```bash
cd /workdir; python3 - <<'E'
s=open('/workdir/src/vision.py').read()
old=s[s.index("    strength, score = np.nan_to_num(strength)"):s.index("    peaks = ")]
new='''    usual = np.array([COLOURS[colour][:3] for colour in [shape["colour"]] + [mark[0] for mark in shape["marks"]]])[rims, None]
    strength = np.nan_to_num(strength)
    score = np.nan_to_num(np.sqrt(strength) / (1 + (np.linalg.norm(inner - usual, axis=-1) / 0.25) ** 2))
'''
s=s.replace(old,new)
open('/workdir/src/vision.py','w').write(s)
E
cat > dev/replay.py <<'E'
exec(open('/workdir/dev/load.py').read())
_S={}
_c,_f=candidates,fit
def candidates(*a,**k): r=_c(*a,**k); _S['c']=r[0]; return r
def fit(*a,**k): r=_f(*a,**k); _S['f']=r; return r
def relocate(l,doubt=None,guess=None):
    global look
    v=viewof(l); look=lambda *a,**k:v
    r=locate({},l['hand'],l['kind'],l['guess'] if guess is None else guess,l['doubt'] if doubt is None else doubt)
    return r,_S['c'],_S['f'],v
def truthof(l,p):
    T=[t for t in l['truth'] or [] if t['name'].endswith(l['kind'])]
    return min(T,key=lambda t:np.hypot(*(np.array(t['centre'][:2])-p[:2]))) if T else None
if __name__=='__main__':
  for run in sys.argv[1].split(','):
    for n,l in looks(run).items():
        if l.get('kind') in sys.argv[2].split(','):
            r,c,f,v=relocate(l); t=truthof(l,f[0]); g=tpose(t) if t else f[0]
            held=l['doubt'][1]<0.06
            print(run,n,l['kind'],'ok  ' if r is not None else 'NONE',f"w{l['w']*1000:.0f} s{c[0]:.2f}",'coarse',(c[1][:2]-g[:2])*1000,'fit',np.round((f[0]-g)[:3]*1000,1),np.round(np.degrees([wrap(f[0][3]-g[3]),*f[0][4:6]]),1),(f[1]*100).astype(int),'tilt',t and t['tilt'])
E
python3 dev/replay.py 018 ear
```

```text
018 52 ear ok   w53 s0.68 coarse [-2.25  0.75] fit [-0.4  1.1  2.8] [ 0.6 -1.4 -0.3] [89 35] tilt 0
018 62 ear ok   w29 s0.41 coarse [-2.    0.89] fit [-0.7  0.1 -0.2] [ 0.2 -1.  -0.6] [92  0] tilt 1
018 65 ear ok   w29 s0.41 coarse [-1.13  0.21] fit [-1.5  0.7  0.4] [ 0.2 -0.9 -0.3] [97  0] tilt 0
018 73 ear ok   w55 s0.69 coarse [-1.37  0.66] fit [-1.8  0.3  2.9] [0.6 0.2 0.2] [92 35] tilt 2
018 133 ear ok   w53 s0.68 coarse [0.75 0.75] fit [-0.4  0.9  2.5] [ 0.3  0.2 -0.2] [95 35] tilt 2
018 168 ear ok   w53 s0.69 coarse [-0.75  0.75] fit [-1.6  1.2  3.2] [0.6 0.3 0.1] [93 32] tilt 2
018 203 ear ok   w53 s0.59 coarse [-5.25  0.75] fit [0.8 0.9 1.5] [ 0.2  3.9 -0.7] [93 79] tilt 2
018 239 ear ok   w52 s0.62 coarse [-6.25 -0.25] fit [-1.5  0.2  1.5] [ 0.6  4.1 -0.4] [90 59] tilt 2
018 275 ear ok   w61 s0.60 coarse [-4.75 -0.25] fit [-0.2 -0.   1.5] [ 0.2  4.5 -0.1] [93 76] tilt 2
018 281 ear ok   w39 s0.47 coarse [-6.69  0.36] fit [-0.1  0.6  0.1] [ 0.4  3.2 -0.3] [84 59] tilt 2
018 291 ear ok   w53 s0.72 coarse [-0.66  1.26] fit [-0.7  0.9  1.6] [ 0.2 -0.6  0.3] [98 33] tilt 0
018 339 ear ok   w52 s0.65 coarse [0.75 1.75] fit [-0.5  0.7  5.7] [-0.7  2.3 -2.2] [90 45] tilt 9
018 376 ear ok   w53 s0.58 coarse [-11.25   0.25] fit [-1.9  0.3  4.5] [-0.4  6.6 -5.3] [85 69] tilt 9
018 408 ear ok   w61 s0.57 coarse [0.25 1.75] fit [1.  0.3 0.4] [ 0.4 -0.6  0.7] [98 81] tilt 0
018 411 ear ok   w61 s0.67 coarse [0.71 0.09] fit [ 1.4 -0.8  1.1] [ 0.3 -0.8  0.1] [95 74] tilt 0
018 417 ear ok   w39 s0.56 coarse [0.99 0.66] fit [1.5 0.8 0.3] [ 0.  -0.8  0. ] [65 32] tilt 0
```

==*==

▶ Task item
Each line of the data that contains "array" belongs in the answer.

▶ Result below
new='''    usual = np.array([COLOURS[colour][:3] for colour in [shape["colour"]] + [mark[0] for mark in shape["marks"]]])[rims, None]
    return min(T,key=lambda t:np.hypot(*(np.array(t['centre'][:2])-p[:2]))) if T else None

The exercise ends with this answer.